EPSM: A Novel Metric to Evaluate the Safety of Environmental Perception in Autonomous Driving
Jörg Gamerdinger, Sven Teufel, Stephan Amann, Lukas Marc Listl, Oliver Bringmann
TL;DR
Traditional perception metrics fail to capture safety implications in autonomous driving. The authors introduce EPSM, a joint offline safety metric that evaluates object and lane detection through a lightweight object safety metric (criticality, severity, weighting) and a lane safety metric, with a fusion mechanism that accounts for interdependence between tasks. EPSM yields a single final score with a five-level safety classification and is demonstrated on the DeepAccident dataset, revealing safety-critical errors that conventional metrics overlook. This approach provides an interpretable, actionable safety assessment to guide the development and evaluation of environmental perception systems for safer autonomous driving.
Abstract
Extensive evaluation of perception systems is crucial for ensuring the safety of intelligent vehicles in complex driving scenarios. Conventional performance metrics such as precision, recall and the F1-score assess the overall detection accuracy, but they do not consider the safety-relevant aspects of perception.

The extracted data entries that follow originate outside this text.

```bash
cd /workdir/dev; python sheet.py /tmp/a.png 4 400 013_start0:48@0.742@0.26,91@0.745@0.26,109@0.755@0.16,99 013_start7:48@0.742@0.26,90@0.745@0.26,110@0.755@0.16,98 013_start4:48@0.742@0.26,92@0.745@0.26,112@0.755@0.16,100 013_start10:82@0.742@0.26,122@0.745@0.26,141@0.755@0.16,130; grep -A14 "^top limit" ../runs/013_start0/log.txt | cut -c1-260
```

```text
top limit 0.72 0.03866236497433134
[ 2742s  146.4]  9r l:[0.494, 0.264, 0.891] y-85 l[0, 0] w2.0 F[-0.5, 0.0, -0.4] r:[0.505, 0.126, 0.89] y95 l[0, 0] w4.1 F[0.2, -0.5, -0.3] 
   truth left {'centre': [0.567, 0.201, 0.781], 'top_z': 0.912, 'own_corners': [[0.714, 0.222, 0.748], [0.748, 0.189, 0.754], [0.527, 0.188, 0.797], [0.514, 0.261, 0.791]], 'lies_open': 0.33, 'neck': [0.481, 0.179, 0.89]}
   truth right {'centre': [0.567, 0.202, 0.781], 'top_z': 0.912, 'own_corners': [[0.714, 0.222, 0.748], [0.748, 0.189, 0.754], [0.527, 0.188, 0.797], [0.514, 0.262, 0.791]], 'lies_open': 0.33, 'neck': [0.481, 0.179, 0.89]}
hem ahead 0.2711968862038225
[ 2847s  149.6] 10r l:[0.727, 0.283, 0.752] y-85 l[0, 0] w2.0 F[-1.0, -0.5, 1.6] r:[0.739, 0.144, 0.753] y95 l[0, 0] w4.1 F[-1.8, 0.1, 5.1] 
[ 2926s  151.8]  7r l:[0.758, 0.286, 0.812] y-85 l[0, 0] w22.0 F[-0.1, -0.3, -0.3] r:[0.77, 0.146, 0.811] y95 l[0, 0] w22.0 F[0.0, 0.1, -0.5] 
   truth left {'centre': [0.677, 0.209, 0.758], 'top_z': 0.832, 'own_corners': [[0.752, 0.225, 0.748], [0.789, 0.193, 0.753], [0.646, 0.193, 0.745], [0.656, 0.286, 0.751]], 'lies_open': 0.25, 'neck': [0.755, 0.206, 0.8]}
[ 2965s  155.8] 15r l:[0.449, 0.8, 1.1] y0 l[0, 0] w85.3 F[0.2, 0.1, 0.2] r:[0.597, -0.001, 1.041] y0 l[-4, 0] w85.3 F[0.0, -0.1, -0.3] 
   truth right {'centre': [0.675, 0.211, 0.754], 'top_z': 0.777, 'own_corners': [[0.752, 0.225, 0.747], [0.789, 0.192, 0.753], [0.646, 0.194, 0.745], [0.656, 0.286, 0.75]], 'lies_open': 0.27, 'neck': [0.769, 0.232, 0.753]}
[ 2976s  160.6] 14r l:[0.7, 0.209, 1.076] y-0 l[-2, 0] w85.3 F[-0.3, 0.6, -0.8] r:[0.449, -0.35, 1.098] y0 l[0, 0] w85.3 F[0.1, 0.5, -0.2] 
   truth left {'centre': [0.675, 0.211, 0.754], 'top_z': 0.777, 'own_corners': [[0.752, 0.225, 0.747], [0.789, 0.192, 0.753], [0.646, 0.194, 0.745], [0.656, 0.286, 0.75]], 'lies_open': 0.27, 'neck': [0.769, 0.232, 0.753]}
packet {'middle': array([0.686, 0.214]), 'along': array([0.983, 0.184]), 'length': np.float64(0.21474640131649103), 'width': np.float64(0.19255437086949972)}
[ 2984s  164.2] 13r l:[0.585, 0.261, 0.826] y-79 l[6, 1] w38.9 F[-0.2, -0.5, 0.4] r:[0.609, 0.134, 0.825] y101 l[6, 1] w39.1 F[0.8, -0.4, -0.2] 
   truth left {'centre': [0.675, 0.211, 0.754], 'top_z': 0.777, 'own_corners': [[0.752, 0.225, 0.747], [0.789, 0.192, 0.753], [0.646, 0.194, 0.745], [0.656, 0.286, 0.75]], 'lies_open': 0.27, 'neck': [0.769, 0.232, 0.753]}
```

Consequently, perception systems that achieve high scores in these metrics may still cause misdetections that could lead to severe accidents. Therefore, it is important to evaluate not only the overall performance of perception systems, but also their safety. We therefore introduce a novel safety metric for jointly evaluating the most critical perception tasks, object and lane detection. Our proposed framework integrates a new, lightweight object safety metric that quantifies the potential risk associated with object detection errors, as well as an lane safety metric including the interdependence between both tasks that can occur in safety evaluation. The resulting combined safety score provides a unified, interpretable measure of perception safety performance. Using the DeepAccident dataset, we demonstrate that our approach identifies safety critical perception errors that conventional performance metrics fail to capture. Our findings emphasize the importance of safety-centric evaluation methods for perception systems in autonomous driving.